Шарль обещал навестить больного через три дня, но вместо того явился на следующий же день, а потом зачастил по два раза в неделю, да еще время от времени приезжал вне очереди, словно по забывчивости.
А между тем все шло отлично. Выздоровление подвигалось по всем правилам, и когда спустя сорок шесть дней дядюшка Руо попробовал ходить по своей лачуге без посторонней помощи, за г-ном Бовари стала утверждаться слава очень способного человека. Дядюшка Руо говорил, что лучше, чем он, не умеют лечить первейшие врачи в Ивето и даже в Руане.
Шарль и не пытался понять, почему ему так нравилось бывать в Берто. Если бы он подумал об этом, то, всего вернее, приписал бы свое усердие серьезности медицинского случая, а может быть, и надежде на хороший гонорар. Но действительно ли по этой причине посещение фермы было каким-то счастливым исключением из всех будничных занятий его жизни? Собираясь в Берто, он вставал раньше обычного, по дороге пускался галопом, погонял коня, а, не доезжая фермы, соскакивал с седла, вытирал сапоги о траву и натягивал черные перчатки. Он полюбил въезжать на широкий двор, плечом открывая ворота, полюбил пение петуха, взлетающего на ограду, и выбегающих навстречу батраков. Он полюбил ригу и конюшни, полюбил дядюшку Руо, который размашисто хлопал его по ладони, называя своим спасителем, он полюбил стук маленьких деревянных башмачков мадмуазель Эммы по чисто вымытым каменным плиткам кухонного пола. От высоких каблуков девушка казалась немного выше, и когда она шла впереди врача, деревянные подошвы быстро подскакивали кверху и сухо щелкали о кожу ботинок.

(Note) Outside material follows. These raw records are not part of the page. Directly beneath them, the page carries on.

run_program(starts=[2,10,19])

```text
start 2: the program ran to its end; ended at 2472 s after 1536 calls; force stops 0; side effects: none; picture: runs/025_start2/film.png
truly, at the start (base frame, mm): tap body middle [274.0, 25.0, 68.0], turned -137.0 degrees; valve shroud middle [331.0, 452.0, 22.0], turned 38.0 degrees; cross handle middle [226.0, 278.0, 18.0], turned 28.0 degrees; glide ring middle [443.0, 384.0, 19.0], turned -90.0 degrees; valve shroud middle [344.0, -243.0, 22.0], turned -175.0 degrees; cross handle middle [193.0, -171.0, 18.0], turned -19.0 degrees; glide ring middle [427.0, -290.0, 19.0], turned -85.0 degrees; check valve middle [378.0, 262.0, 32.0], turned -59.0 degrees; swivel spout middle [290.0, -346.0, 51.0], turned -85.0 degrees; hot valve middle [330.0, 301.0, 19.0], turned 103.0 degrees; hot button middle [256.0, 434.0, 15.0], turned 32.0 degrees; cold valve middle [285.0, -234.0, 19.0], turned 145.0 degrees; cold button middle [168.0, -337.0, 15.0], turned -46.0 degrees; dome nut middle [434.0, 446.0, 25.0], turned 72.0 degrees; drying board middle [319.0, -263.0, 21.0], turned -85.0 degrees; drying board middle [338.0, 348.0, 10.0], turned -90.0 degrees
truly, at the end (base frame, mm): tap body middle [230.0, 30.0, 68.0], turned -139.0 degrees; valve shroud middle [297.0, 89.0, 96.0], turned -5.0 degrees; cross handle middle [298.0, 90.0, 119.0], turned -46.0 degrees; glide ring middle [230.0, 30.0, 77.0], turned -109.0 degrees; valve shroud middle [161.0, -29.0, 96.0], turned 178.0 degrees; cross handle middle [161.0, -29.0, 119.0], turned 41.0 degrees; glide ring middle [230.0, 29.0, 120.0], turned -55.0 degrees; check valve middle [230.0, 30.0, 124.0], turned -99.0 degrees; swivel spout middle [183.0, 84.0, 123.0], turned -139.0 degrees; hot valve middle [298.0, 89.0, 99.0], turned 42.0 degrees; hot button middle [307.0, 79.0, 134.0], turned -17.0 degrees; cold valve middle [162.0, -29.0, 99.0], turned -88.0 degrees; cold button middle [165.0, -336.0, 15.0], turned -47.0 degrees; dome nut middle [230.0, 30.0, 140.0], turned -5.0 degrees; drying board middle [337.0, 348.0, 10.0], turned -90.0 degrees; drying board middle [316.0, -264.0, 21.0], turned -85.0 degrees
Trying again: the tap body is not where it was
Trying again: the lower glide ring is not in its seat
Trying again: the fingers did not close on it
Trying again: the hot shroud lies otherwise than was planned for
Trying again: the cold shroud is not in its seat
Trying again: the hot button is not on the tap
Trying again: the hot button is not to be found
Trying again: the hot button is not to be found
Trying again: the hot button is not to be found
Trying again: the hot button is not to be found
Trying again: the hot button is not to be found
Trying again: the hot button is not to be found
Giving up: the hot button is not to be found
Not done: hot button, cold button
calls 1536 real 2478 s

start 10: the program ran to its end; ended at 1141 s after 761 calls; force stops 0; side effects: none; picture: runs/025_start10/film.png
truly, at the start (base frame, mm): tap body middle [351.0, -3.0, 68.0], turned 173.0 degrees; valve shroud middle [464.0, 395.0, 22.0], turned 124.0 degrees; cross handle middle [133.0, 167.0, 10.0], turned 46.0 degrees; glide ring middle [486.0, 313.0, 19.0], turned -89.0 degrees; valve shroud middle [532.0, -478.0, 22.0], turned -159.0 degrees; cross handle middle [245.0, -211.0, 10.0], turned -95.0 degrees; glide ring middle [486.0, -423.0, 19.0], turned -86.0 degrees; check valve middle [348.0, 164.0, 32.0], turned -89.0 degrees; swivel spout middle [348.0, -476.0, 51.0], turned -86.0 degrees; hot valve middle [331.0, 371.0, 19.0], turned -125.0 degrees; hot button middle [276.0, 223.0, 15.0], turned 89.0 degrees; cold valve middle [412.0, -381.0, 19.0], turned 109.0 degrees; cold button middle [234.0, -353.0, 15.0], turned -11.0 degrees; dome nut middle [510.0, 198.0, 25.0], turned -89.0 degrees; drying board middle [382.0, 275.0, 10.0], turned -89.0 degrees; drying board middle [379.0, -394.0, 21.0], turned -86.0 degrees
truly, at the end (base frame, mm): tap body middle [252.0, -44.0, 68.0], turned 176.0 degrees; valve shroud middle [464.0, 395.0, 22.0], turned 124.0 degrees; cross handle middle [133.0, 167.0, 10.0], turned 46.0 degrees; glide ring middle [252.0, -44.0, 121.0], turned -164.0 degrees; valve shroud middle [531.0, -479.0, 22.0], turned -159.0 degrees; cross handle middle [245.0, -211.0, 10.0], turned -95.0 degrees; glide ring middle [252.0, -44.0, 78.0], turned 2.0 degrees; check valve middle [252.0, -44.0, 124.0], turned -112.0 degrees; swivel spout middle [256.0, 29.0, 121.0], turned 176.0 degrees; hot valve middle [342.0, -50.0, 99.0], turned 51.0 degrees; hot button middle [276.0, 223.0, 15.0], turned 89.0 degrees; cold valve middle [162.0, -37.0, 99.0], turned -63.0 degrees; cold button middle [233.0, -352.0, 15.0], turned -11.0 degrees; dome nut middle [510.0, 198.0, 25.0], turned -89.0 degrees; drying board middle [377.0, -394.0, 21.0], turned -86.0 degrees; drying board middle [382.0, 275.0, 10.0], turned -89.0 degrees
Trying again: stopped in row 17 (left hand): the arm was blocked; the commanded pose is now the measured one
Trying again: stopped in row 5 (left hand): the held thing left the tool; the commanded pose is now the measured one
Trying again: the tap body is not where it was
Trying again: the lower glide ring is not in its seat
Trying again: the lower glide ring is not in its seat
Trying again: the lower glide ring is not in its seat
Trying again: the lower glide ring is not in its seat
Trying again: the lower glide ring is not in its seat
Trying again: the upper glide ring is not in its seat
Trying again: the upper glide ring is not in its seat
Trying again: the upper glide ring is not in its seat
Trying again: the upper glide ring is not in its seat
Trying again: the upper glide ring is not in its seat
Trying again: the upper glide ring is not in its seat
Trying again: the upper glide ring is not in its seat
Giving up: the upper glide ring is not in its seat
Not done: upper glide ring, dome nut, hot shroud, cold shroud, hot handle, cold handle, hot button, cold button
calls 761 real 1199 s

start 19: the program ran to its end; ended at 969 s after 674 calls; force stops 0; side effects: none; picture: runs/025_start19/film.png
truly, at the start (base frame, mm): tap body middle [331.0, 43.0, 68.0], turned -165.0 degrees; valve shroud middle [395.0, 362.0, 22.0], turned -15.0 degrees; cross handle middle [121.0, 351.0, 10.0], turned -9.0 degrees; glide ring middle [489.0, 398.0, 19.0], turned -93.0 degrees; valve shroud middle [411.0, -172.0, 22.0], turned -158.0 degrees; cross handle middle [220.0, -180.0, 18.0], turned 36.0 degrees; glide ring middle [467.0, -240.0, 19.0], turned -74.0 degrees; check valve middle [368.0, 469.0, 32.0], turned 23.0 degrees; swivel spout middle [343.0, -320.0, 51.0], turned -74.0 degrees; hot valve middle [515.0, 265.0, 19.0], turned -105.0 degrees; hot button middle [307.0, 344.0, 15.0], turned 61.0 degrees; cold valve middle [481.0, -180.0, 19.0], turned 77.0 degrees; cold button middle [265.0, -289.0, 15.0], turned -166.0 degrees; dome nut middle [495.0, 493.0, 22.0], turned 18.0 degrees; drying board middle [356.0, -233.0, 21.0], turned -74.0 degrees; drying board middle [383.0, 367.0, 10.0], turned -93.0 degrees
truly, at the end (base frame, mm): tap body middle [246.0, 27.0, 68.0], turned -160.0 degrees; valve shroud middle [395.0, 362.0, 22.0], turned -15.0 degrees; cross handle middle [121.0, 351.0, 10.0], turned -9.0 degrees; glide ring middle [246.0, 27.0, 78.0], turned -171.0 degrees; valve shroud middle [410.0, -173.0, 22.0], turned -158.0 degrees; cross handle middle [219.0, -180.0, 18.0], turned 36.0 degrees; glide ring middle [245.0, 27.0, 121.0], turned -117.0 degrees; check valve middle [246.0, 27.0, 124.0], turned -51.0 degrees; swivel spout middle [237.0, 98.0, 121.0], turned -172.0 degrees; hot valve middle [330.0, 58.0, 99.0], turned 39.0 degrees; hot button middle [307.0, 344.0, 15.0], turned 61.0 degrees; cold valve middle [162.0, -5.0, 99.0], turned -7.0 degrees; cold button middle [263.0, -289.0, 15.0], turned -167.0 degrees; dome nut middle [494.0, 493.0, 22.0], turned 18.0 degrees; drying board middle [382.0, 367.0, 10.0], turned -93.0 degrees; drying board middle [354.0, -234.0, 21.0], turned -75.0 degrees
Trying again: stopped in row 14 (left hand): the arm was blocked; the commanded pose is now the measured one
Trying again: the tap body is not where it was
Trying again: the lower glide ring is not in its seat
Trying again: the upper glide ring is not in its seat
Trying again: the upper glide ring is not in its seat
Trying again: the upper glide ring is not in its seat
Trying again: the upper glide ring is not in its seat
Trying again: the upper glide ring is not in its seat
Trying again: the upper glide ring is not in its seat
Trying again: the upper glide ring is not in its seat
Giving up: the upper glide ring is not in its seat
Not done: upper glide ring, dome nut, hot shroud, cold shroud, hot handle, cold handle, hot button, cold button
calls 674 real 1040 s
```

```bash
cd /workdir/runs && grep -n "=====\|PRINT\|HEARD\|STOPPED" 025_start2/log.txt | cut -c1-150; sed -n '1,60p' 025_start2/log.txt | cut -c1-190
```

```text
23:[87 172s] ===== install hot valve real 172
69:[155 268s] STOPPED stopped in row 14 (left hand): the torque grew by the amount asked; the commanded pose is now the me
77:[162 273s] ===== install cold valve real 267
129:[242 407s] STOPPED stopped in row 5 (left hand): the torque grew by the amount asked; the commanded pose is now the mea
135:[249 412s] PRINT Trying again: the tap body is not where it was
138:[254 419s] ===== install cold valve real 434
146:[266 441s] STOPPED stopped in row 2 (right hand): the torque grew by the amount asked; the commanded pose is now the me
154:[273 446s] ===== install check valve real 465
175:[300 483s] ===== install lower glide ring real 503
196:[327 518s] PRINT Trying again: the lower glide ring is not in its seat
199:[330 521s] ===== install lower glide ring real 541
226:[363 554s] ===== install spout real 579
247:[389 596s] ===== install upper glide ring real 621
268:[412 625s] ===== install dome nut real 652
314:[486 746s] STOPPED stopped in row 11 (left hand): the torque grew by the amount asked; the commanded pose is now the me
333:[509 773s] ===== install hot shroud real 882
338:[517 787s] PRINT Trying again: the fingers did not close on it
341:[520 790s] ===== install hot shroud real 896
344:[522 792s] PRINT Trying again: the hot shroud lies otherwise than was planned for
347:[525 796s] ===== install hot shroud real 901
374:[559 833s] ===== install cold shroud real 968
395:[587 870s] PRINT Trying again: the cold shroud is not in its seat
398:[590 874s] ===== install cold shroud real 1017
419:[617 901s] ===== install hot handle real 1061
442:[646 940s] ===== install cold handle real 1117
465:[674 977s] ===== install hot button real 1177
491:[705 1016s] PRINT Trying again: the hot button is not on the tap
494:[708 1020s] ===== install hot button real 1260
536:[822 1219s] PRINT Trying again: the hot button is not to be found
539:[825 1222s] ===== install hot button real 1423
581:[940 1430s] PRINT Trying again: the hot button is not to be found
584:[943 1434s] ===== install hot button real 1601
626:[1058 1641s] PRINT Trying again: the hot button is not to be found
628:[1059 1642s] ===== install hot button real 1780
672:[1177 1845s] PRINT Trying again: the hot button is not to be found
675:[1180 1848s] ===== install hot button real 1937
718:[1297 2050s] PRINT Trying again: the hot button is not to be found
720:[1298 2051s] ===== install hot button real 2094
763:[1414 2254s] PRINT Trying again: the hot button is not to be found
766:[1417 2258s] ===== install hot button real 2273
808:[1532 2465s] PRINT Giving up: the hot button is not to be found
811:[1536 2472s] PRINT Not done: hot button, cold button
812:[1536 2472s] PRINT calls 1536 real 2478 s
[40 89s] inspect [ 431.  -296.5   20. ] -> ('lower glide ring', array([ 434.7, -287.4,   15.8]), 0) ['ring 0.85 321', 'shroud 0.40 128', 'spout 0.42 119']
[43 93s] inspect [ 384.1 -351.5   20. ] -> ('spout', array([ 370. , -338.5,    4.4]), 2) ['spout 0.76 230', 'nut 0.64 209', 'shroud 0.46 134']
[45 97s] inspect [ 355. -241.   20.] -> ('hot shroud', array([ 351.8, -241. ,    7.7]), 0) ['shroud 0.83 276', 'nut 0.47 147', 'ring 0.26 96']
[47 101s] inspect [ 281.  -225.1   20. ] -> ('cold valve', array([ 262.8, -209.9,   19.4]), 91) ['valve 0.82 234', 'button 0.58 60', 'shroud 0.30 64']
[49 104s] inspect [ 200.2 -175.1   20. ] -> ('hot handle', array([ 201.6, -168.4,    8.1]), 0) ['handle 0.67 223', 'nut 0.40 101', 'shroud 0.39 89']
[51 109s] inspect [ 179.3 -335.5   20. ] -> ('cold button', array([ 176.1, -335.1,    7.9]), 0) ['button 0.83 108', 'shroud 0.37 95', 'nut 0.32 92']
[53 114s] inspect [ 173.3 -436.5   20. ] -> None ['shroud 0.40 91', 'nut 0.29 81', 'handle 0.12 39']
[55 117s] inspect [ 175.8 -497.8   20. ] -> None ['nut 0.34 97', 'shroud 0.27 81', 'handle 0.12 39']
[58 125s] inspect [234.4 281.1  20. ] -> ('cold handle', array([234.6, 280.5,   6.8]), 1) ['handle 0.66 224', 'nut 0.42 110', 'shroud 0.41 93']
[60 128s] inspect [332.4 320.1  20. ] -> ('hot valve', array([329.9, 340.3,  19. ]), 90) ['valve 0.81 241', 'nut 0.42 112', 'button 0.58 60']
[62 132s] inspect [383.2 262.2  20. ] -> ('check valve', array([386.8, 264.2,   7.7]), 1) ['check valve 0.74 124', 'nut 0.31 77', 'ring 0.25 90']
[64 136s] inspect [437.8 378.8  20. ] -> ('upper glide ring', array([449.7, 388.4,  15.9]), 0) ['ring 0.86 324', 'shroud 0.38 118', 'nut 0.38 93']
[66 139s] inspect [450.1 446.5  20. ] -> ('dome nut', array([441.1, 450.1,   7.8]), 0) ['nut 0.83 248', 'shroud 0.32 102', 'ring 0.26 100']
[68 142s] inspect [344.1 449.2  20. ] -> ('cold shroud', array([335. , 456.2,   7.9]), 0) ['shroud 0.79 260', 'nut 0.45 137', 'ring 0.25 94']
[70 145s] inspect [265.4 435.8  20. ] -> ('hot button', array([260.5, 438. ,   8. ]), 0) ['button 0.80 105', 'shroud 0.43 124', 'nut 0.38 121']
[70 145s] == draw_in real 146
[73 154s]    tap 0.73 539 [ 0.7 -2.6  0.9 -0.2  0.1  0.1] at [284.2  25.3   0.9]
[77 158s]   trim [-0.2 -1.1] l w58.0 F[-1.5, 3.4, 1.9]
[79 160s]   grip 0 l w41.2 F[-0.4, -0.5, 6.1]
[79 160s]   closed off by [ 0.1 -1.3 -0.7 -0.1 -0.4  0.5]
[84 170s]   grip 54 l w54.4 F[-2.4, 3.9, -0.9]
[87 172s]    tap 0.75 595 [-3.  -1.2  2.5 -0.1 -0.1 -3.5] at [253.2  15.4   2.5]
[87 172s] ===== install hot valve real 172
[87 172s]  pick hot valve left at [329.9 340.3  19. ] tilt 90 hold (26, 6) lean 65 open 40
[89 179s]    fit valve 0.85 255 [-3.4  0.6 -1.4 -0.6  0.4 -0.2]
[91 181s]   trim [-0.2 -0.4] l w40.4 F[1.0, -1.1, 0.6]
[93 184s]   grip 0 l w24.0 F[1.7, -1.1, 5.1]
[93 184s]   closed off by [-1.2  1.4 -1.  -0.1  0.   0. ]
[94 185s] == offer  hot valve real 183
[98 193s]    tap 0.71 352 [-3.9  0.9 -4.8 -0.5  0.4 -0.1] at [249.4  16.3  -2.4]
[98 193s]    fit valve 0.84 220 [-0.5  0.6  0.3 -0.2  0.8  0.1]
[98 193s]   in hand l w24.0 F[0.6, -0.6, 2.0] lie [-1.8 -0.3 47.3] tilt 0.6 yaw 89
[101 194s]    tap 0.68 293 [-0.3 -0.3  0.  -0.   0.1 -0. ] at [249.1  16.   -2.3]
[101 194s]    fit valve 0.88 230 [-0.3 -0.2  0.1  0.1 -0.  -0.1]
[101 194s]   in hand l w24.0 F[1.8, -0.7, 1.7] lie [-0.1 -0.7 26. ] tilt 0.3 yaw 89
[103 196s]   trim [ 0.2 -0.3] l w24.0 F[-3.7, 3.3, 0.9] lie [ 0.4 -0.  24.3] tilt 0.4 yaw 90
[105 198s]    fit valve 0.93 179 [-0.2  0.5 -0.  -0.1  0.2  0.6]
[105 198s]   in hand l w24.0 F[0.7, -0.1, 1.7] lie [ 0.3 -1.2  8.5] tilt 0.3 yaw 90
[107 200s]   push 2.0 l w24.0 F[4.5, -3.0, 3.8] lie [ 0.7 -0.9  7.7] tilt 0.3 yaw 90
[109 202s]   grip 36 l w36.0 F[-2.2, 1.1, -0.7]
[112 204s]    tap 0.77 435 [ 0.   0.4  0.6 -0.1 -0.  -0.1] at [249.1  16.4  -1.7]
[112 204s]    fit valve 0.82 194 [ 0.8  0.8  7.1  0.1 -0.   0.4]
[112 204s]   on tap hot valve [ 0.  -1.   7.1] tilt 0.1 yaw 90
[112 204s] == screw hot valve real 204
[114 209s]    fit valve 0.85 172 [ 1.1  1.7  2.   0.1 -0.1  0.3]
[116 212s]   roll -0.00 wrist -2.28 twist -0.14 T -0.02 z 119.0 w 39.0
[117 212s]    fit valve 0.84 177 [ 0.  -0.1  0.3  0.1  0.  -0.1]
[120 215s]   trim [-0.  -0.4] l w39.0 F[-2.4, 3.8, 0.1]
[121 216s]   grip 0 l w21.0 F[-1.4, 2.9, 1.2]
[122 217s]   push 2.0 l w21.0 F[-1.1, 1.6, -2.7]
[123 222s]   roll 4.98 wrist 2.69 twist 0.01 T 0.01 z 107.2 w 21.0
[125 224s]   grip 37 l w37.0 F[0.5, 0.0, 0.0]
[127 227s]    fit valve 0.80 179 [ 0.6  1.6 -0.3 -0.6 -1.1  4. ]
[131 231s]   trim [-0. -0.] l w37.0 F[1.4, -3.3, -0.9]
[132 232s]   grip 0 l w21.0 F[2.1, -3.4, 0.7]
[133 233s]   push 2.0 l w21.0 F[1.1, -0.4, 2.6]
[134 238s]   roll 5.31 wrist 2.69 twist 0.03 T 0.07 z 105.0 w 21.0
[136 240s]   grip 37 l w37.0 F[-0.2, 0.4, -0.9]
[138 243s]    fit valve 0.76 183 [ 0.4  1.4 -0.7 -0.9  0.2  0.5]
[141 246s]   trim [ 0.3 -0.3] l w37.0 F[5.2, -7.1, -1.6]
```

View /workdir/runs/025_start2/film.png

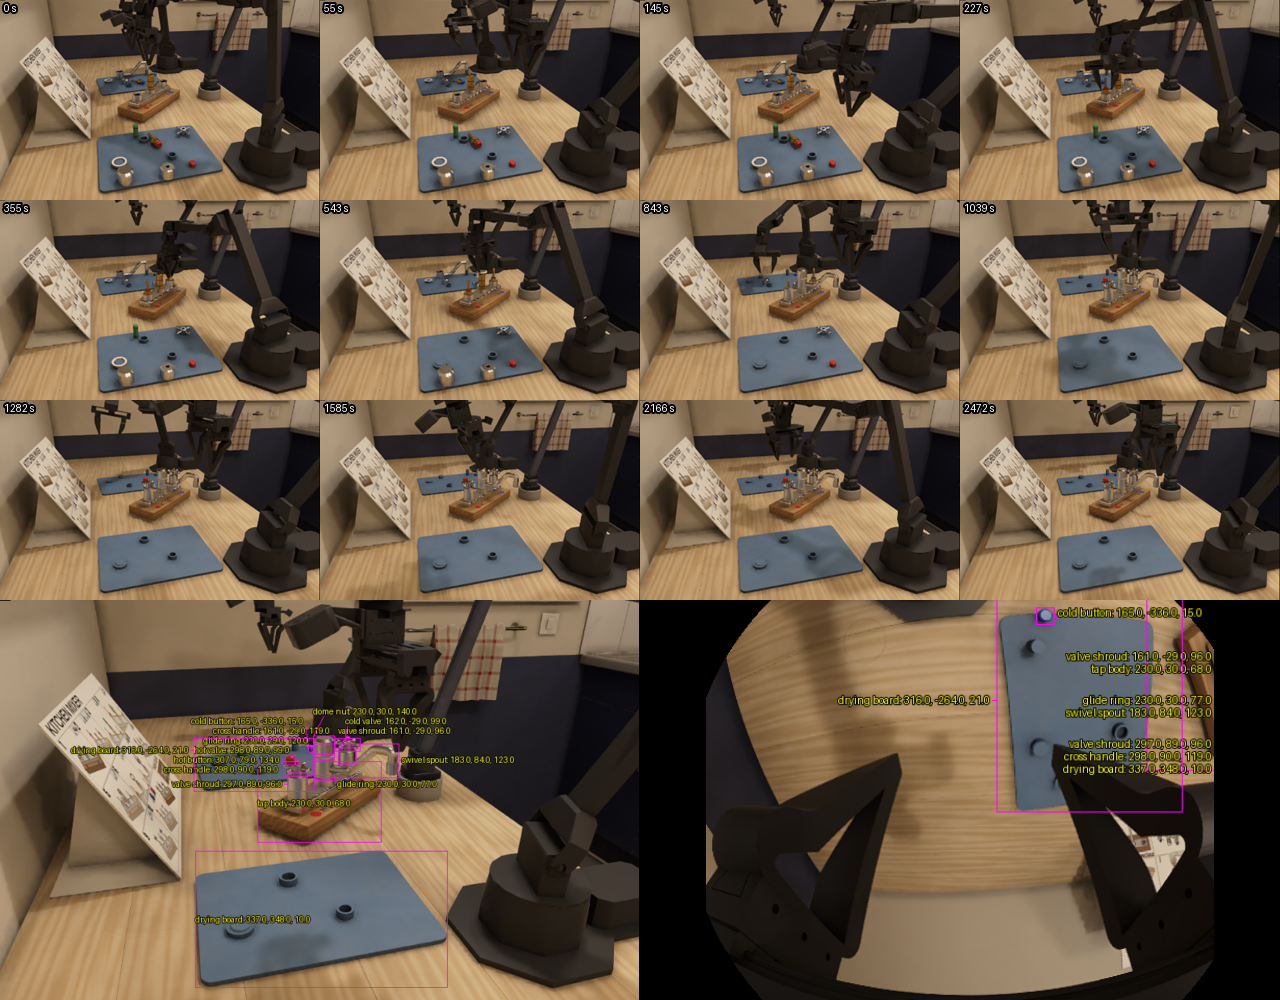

Она всегда провожала его до первой ступеньки крыльца. Если лошадь еще не была подана, они вместе ждали ее здесь. Они прощались в доме и больше уже не разговаривали; свежий ветер, обвевая девушку, трепал выбившиеся волоски на затылке или играл завязками передника, которые бились на ее бедрах, как флажки. Однажды, в оттепель, сочилась кора деревьев в саду, таял снег на крышах построек. Она стояла на пороге дома, потом пошла за зонтиком, открыла его. Пронизанный солнцем сизый шелковый зонт отбрасывал на ее белое лицо пляшущие цветные блики. А она улыбалась мягкому теплу, и слышно было, как падают капли на натянутый муар.